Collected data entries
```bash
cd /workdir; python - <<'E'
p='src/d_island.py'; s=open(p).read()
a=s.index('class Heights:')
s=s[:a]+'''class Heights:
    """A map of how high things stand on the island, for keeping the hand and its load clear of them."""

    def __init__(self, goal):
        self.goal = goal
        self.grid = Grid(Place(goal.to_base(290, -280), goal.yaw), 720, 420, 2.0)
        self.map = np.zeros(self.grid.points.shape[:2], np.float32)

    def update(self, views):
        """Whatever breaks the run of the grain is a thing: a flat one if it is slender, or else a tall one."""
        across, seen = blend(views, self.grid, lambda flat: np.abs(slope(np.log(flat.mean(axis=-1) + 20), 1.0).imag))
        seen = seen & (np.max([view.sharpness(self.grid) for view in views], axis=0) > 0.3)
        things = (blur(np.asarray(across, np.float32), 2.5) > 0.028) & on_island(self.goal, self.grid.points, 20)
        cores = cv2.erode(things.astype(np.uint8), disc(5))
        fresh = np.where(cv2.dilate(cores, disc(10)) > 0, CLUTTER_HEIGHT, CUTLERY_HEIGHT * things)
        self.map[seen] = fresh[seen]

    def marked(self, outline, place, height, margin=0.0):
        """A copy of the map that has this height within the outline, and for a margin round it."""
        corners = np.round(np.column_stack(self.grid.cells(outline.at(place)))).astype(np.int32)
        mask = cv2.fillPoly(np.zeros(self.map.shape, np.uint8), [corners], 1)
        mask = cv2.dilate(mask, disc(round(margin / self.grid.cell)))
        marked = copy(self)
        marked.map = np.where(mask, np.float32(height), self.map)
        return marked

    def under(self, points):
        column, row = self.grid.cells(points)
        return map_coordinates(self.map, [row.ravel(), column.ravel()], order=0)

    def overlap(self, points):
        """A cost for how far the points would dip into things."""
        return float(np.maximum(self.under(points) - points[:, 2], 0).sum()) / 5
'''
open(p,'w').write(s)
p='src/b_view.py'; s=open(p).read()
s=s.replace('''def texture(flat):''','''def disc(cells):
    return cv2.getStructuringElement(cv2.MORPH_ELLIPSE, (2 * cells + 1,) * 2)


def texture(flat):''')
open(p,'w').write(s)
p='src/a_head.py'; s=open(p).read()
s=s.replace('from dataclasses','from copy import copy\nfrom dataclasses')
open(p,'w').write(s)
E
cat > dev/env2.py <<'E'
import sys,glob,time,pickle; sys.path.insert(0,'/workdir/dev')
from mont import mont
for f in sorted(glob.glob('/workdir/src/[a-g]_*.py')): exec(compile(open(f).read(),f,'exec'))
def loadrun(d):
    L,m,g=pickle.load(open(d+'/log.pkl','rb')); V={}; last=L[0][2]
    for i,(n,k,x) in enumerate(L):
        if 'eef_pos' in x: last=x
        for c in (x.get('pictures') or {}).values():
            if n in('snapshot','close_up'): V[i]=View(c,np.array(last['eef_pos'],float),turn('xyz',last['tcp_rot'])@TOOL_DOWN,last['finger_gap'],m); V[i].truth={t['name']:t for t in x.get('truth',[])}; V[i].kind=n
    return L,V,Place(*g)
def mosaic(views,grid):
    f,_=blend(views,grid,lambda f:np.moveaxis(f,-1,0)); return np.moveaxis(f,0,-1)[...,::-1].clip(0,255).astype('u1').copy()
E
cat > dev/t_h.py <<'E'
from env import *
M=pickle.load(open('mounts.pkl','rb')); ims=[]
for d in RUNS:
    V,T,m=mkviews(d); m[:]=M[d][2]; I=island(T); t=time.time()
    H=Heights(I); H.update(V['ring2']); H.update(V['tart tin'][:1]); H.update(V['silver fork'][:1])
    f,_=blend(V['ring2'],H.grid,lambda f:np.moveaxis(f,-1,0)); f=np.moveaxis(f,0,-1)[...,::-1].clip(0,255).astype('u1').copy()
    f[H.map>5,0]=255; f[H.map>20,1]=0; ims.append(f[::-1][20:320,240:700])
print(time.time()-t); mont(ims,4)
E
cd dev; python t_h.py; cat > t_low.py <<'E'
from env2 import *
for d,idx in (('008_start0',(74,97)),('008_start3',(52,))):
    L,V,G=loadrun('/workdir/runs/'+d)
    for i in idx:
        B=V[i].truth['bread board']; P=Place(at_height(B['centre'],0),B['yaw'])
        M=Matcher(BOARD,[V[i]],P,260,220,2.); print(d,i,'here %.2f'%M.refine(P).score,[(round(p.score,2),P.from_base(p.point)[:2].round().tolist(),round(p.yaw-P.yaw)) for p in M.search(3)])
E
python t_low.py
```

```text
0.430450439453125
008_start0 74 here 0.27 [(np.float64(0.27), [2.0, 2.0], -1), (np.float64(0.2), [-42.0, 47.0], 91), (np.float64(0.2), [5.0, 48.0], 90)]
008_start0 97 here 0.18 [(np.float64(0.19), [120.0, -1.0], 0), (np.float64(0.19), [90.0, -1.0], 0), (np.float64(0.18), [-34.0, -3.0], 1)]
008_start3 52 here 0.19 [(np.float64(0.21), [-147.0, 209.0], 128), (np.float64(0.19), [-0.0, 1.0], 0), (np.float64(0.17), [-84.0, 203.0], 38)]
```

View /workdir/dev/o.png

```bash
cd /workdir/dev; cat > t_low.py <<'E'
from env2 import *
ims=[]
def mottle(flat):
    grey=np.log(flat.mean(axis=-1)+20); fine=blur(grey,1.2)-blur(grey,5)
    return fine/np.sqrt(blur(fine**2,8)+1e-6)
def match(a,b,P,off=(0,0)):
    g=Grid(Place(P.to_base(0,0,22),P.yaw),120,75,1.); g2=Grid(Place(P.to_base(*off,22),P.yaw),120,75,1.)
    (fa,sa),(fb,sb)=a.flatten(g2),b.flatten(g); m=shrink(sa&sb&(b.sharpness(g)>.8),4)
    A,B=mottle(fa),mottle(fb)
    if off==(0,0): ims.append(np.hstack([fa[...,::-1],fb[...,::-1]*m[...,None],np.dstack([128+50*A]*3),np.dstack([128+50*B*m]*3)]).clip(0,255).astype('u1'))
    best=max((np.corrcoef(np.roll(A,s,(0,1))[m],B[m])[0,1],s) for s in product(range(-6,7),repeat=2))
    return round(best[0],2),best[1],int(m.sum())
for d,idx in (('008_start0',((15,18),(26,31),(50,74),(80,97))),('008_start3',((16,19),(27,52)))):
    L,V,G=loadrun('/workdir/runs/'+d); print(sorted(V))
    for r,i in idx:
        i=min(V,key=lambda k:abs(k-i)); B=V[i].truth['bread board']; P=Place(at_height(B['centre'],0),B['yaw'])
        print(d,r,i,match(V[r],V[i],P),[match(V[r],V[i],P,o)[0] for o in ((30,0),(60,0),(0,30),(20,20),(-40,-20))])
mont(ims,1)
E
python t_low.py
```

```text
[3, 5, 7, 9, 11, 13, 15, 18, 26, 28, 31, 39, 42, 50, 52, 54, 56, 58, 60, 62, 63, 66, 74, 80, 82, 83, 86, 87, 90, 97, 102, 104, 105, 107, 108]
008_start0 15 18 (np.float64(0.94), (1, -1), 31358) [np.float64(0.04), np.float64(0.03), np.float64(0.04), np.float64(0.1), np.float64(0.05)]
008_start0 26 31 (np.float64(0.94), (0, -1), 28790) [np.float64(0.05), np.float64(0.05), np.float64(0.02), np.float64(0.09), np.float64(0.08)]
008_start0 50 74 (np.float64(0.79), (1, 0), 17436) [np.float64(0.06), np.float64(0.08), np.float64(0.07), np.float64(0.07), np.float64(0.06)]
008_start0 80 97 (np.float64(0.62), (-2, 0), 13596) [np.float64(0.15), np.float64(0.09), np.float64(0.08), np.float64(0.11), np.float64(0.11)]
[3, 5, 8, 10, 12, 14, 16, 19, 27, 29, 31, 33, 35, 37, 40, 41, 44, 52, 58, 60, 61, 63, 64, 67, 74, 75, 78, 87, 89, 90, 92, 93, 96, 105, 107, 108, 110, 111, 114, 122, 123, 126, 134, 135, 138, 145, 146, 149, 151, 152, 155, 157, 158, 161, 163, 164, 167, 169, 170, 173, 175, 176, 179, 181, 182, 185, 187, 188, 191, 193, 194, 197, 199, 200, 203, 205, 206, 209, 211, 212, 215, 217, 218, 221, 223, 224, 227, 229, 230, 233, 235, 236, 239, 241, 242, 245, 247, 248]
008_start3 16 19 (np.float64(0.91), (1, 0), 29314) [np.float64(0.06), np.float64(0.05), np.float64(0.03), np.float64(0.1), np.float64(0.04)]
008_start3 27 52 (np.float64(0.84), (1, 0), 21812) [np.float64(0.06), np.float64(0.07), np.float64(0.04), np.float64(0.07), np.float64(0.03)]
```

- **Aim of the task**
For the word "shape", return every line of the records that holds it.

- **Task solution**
        self.map = np.zeros(self.grid.points.shape[:2], np.float32)
        mask = cv2.fillPoly(np.zeros(self.map.shape, np.uint8), [corners], 1)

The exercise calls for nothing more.